Generally, buildings over 25,000 square feet are required to meet energy efficiency and greenhouse gas emissions limits set by Local Law 97 by 2024. More stringent limits will become effective in stages through the next quarter century with the City’s stated goal being a 40% reduction in greenhouse gas emissions from buildings by 2030 and an 80% reduction by 2050.

While the goals are clear, means of compliance and measurement are less so and are still being developed. In a report issued in December 2022, the Local law 97 Advisory Board offered broad recommendations to the City for implementation of the law. The report took several steps towards recommended clarification of the requirements but also shows Local Law 97 as a work in progress. Commercial landlords and tenants alike and their professionals will need to follow closely the evolution of Local Law 97 and related regulations in the coming months.
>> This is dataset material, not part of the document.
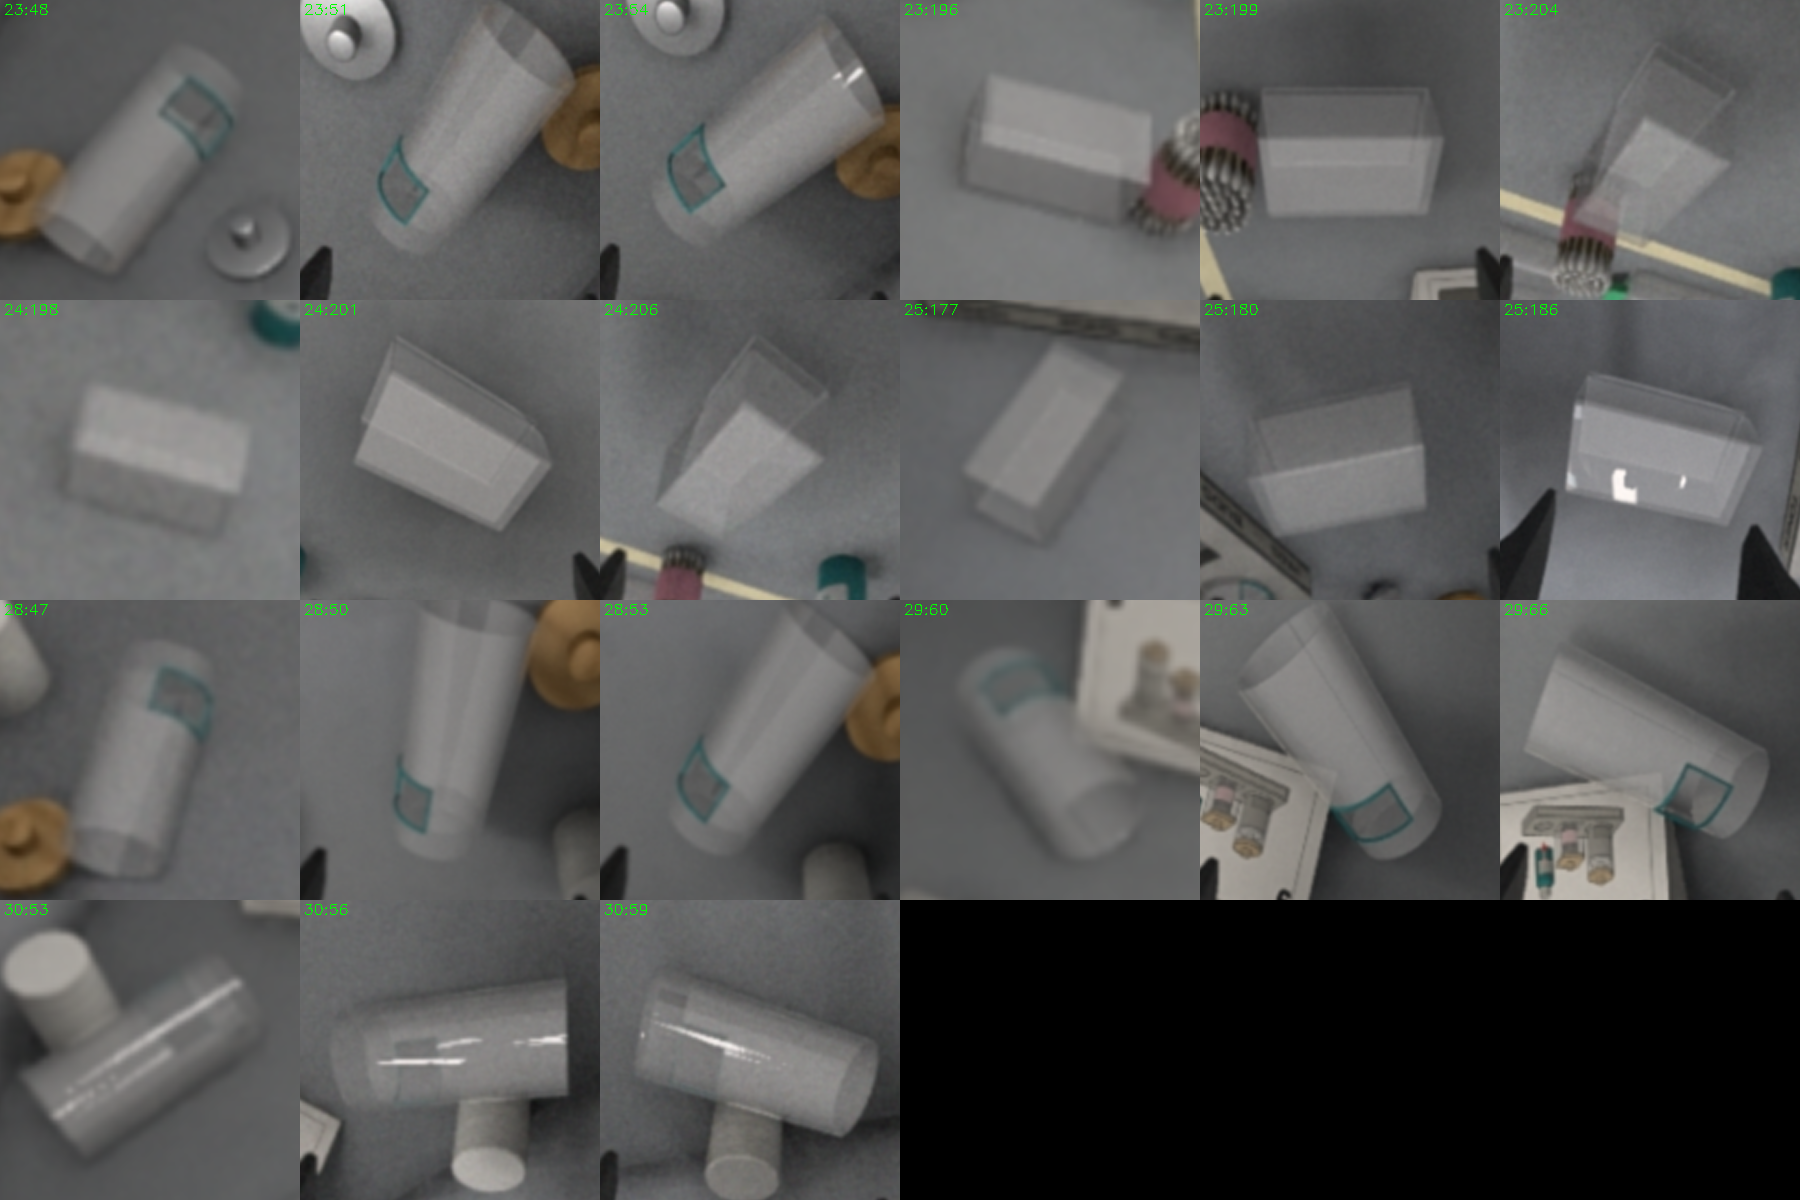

It remains clear at this time, however, that Local Law 97’s requirements as to covered buildings will begin for calendar year 2024. Each May 1, beginning on May 1, 2025, owners of covered buildings will need to file annual reports with the Department of Buildings certified by registered design professionals as to their annual greenhouse gas emissions for the prior year. Civil penalties can accrue under Local Law 97 against the owners of buildings if the prior year’s annual filings show that a building exceeded its annual building emissions limit. The Department of Buildings will also have the ability to issue violations for the failure to submit the annual reports and for other failure to comply with the law.

Material new regulation with looming penalties, none of which are terribly concrete, with less than a year left before implementation, is a major concern for commercial owners and, understandably, has resulted in new language and protections in many commercial leases.

Such lease language generally protects commercial owners by obligating their tenants to 1) generally comply with Local Law 97, 2) cooperate with the owner’s reporting and compliance efforts, 3) pay related violations and fines, and 4) pay the costs of landlord’s compliance with Local Law 97.

Aside from the larger, more complex lease transactions, this concept is not often addressed in initial lease negotiations. Rather, the smaller the lease, the more likely the concept first appears as dense protective language in the back end of a new lease or amendment. Careful reading and negotiation are often required or tenants risk taking on unanticipated costs particularly with significant retrofitting or capital improvements expected, especially on older buildings, in the next few years.

Even if the full requirements are not yet clear under the law, commercial tenants do not typically take issue with language generally prohibiting them from overusing energy where they actually have the ability to limit use. Tenants may look for assurance that they will be afforded their proportionate share of allocated energy usage under Local Law 97 once ultimately determined. Language calling for compliance with future energy efficient compliance programs and guidelines enacted by a building owner are also commonplace and not generally objectionable if drafted reasonably.

Tenants will, however, often seek to avoid lease language that amounts to an inequitable shifting of the burden. Tenants will not want exposure to expenses resulting from other tenants failing to comply with Local Law 97 or from a building owner’s own failure to make appropriate changes towards energy efficiency.

Tenants will often maintain that the overall building compliance costs are the responsibility of the building owner, not to be passed through at all or, at least, they will resist language which makes them disproportionately responsible for the cost of retrofitting or other building-wide capital improvements. Even if costs are beneficial in the long-term, language front loading compliance costs to be paid by current tenants is likely to be rejected.

Commercial tenants should be expected to push back on one-sided lease language and building owners should be willing to address the concerns and revise overbroad language to meet their prospective tenants’ legitimate concerns.

Commercial building owners and tenants both have a vested interest in energy efficiency and sustainability standards under Local Law 97 and to achieve broader sustainability goals. Commercial building owners are already seeking to attract tenants by advertising their commitment to sustainability and will, no doubt, champion compliance with Local Law 97 where it sets them apart from their competitors. Tenants may also seek to negotiate lease terms that reflect their own commitment to sustainability, such as by including provisions related to the use of renewable energy sources or the reduction of waste.

More uniform standards of allocating costs and risks of Local Law 97 compliance in commercial leases will continue to develop as the law itself is ironed out. The anticipated cost to “Go Green” will need to be carefully considered by each party to a commercial lease if it is to be fairly allocated.